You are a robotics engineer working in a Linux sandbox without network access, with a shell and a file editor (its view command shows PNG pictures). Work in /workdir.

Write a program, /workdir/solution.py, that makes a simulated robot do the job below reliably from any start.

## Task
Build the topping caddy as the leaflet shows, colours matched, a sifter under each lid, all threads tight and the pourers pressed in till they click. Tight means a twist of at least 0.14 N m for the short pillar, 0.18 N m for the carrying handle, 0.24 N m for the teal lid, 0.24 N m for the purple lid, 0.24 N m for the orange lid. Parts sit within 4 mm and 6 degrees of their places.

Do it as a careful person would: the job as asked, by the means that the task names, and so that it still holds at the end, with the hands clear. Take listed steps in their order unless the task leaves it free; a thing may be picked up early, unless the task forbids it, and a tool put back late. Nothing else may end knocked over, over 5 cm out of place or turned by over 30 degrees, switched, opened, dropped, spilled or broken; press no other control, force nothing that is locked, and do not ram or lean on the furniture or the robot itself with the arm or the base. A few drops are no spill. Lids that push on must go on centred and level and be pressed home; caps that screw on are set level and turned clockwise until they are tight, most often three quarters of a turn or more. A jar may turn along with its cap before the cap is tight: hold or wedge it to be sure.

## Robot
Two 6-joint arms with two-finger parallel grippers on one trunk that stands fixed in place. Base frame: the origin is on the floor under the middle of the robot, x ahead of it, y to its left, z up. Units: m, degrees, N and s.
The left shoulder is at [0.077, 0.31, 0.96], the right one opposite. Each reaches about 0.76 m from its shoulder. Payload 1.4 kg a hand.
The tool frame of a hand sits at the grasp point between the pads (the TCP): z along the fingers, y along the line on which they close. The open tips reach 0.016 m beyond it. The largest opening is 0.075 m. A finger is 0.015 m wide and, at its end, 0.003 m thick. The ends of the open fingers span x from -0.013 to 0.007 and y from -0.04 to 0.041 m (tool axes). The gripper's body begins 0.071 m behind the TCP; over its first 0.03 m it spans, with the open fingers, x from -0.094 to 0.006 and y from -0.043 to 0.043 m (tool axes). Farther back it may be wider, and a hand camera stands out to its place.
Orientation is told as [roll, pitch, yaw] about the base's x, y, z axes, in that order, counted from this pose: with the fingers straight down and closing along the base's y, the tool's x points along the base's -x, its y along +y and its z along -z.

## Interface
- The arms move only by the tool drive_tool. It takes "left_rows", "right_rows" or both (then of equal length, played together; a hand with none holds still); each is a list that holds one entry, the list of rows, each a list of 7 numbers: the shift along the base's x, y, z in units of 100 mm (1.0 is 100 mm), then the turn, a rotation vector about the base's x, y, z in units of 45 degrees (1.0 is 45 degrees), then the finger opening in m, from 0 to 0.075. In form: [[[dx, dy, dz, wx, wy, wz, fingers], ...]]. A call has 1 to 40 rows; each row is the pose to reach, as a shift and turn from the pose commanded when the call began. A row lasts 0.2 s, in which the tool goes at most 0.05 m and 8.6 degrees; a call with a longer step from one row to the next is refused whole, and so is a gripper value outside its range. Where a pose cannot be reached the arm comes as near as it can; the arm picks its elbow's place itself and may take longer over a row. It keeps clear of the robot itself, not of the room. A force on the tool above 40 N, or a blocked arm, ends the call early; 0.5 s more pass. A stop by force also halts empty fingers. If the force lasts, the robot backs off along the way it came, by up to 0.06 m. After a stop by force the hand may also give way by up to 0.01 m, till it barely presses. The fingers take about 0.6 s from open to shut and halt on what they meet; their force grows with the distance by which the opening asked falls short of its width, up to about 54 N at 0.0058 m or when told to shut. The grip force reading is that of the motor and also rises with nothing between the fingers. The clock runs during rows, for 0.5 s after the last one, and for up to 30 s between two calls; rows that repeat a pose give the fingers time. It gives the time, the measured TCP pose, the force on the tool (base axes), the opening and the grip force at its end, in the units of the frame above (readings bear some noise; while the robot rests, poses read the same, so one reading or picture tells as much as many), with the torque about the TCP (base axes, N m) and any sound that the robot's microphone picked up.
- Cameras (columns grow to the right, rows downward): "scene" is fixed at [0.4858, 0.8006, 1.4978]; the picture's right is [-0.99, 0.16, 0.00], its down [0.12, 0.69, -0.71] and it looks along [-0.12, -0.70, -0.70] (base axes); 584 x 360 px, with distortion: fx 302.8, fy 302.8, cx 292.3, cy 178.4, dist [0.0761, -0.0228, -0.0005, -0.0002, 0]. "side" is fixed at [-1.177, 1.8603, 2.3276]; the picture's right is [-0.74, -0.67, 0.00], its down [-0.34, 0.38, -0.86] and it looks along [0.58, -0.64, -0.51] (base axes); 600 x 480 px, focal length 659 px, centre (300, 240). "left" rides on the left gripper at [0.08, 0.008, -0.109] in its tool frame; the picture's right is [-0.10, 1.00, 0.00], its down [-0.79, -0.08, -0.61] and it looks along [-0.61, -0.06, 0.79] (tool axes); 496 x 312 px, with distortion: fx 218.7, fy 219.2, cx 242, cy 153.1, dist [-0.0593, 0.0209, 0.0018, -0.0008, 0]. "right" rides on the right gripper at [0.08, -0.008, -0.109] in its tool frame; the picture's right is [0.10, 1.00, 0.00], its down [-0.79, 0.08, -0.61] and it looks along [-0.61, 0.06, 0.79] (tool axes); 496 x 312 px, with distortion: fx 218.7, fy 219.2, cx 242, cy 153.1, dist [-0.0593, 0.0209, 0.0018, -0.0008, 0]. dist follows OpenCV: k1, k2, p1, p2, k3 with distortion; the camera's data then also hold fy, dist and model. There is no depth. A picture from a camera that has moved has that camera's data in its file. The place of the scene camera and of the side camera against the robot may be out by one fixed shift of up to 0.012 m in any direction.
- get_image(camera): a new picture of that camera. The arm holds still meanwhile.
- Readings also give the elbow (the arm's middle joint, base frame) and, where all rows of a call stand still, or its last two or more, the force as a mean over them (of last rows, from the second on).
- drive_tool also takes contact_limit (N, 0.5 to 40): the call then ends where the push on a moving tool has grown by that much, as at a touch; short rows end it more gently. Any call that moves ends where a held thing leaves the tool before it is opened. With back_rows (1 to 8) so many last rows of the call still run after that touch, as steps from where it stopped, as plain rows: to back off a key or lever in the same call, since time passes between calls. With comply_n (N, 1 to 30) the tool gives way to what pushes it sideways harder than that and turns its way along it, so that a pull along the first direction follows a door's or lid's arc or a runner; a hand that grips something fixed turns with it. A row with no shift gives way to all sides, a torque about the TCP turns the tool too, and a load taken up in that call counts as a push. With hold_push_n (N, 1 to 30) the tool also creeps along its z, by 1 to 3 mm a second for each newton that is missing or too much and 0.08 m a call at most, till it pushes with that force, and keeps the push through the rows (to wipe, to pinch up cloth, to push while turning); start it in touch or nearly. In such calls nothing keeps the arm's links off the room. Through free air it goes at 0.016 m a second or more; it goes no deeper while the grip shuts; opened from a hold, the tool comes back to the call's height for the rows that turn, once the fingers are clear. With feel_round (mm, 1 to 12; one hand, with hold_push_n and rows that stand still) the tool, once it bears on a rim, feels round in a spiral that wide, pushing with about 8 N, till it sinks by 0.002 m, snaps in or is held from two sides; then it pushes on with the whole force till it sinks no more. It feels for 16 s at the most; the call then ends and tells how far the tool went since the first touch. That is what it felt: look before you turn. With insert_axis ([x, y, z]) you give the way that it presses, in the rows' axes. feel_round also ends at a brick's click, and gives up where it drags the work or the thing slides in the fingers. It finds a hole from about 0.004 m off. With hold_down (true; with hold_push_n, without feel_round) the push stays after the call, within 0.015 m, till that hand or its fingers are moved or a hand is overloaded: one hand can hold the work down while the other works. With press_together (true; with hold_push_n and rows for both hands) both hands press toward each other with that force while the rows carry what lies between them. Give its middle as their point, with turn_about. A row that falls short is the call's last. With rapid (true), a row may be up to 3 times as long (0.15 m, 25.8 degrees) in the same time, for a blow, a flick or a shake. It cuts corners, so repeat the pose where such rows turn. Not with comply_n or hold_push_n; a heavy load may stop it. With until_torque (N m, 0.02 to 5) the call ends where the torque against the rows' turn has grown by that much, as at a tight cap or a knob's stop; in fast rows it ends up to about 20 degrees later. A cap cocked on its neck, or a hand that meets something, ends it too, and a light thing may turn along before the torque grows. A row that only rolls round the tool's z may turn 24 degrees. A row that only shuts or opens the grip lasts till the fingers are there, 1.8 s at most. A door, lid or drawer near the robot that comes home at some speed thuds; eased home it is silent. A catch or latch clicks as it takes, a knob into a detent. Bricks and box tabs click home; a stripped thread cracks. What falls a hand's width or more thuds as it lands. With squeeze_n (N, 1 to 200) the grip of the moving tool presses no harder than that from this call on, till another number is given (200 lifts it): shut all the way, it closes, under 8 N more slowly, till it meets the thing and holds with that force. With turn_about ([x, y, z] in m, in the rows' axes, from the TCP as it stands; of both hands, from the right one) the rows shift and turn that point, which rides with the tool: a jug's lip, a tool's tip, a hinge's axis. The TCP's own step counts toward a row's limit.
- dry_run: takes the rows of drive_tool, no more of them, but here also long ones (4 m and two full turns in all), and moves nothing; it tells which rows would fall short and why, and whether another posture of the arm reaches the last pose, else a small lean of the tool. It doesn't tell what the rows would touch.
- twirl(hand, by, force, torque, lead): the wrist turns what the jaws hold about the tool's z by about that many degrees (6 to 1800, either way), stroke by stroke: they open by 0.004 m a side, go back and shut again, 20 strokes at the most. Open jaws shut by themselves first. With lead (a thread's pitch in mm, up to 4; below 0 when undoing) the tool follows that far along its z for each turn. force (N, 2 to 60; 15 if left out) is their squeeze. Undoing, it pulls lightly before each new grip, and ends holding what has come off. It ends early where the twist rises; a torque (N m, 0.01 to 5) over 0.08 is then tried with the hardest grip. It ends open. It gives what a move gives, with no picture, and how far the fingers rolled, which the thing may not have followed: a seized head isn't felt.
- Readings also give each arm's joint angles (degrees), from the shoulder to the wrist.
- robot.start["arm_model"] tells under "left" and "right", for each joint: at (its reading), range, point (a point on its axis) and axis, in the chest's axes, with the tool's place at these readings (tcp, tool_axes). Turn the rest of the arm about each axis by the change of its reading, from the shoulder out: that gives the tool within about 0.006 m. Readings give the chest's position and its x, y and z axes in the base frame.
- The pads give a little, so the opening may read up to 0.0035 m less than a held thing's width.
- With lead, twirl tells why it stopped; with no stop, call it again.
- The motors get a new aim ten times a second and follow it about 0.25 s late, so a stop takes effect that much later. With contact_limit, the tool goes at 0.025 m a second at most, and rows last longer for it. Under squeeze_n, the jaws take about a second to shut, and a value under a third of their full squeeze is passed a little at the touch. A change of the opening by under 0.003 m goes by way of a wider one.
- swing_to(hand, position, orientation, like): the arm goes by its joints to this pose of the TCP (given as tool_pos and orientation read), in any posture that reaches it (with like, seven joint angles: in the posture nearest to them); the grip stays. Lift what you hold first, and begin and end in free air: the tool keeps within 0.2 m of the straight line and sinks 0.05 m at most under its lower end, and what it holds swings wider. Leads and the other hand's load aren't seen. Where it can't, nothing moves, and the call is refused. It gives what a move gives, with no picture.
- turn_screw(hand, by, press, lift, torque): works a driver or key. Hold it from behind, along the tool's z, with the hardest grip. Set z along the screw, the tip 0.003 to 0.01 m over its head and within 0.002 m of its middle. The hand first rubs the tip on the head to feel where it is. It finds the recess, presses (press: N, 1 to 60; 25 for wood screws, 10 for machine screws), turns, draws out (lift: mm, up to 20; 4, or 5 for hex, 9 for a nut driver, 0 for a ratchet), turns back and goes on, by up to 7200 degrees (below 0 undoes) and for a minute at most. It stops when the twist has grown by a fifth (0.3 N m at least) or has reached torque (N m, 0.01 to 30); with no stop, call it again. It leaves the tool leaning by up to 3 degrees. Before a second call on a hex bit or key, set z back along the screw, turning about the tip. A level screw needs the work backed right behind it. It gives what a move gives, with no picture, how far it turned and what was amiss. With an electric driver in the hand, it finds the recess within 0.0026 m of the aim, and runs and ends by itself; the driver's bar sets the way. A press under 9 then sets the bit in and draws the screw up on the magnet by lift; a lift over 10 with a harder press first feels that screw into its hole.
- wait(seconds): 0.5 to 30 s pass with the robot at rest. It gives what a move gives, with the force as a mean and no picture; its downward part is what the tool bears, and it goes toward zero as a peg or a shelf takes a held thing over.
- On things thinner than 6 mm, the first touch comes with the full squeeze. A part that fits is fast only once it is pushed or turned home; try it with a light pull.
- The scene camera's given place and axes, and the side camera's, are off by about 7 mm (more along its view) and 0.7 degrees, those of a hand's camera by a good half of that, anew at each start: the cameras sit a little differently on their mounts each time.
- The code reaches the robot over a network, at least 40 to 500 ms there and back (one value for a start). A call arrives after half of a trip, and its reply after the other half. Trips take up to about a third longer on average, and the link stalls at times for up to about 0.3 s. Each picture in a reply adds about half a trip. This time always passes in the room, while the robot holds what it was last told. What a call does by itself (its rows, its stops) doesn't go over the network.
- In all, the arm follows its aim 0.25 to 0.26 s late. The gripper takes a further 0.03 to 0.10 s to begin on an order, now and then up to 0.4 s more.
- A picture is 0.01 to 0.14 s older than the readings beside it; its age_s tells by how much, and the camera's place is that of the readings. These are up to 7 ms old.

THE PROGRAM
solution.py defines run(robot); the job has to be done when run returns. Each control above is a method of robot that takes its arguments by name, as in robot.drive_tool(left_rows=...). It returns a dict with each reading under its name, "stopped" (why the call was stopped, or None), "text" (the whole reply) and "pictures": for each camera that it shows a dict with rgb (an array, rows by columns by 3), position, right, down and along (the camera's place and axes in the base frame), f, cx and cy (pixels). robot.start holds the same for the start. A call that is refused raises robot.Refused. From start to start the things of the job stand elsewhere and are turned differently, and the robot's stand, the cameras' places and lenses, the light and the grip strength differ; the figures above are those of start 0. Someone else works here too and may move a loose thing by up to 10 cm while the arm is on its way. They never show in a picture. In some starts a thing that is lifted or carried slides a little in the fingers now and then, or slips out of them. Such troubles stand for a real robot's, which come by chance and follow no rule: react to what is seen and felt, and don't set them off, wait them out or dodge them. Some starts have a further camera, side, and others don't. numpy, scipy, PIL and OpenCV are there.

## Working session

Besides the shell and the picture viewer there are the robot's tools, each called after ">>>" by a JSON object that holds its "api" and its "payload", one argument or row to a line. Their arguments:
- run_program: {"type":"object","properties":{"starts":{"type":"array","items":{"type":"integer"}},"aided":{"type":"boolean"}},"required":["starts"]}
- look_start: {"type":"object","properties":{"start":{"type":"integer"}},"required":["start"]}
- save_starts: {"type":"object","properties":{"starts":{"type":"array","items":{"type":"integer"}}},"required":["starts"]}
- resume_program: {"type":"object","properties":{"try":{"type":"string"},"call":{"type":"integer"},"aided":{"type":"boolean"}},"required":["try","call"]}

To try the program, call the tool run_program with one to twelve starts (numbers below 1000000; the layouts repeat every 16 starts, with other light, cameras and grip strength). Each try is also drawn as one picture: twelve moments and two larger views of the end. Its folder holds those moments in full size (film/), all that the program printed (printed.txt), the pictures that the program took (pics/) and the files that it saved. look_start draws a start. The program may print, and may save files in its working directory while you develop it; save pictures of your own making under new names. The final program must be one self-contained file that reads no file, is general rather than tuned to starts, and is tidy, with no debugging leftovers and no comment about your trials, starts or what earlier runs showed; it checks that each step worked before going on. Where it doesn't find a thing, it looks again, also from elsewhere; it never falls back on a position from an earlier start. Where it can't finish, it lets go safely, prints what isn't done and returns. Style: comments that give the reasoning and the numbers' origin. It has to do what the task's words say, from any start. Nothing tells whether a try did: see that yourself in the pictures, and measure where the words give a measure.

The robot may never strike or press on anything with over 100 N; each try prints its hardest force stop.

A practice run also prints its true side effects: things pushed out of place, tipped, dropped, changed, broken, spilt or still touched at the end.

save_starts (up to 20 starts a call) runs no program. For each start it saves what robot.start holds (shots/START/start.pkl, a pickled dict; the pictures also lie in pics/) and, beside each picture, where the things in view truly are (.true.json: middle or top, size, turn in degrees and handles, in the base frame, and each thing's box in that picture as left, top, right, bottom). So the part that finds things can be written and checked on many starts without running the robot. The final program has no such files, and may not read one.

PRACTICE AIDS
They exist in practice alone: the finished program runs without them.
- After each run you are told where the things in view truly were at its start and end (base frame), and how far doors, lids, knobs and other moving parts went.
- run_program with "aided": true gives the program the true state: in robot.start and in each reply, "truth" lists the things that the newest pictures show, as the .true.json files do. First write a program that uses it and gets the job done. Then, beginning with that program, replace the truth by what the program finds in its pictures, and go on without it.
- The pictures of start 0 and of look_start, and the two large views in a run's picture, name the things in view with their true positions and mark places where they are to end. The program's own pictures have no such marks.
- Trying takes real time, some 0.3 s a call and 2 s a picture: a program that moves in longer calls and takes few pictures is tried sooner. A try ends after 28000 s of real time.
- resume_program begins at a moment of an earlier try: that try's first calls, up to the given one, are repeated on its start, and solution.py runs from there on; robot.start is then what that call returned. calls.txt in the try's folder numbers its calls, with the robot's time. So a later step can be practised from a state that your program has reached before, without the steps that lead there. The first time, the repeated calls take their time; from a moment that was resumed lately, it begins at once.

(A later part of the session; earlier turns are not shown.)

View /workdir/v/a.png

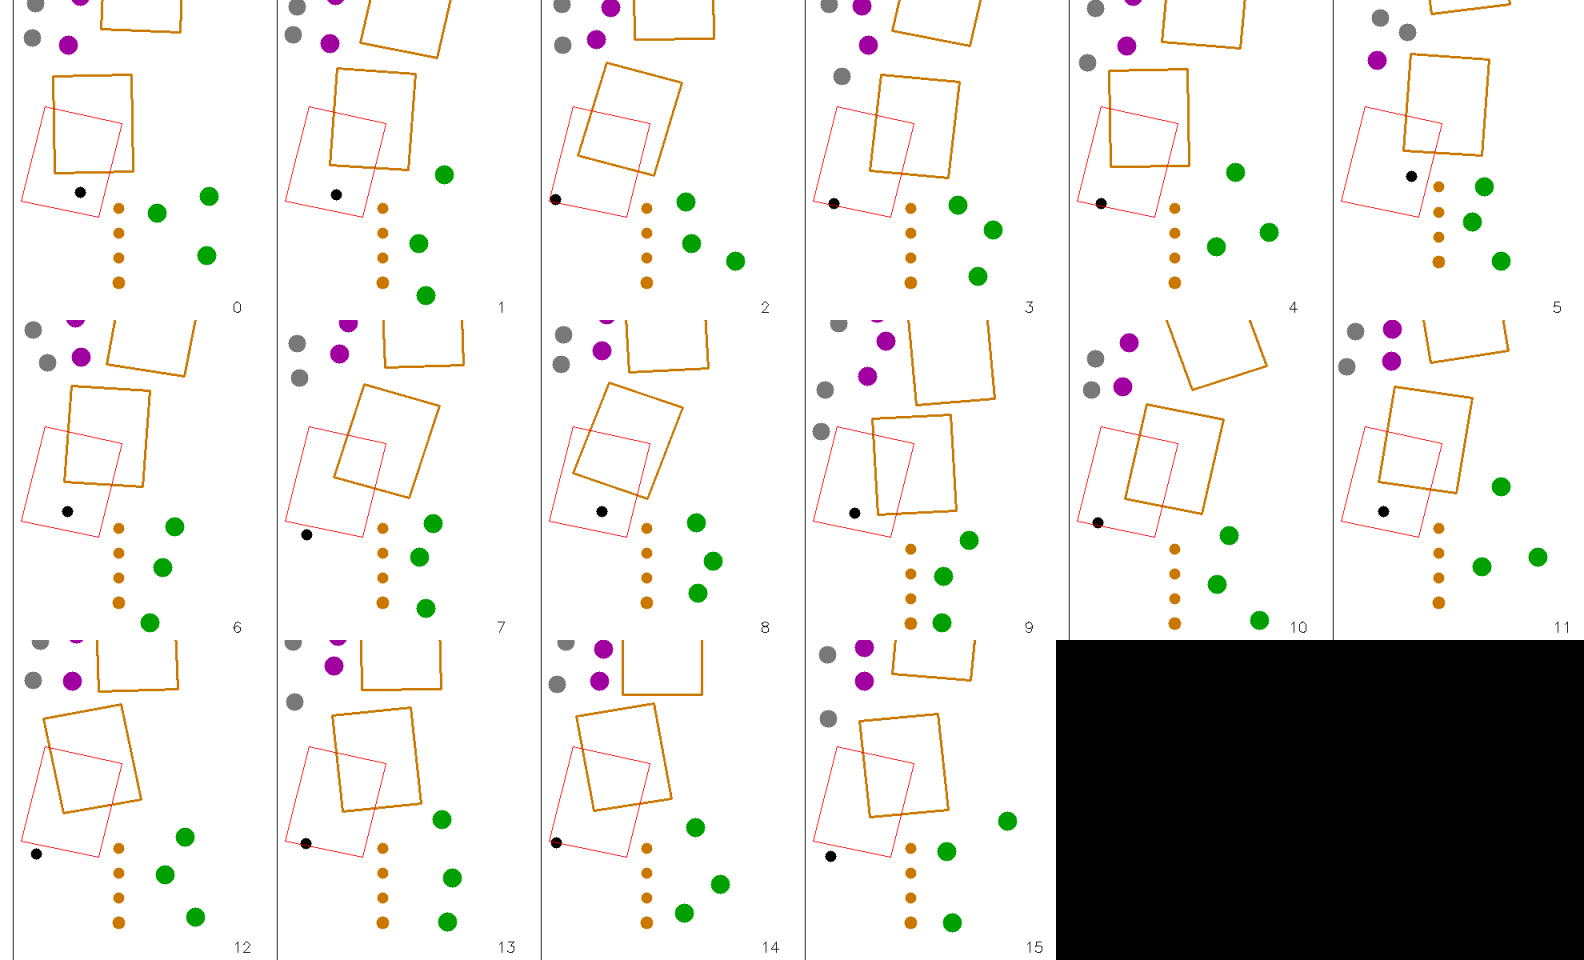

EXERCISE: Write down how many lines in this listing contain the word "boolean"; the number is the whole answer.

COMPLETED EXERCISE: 2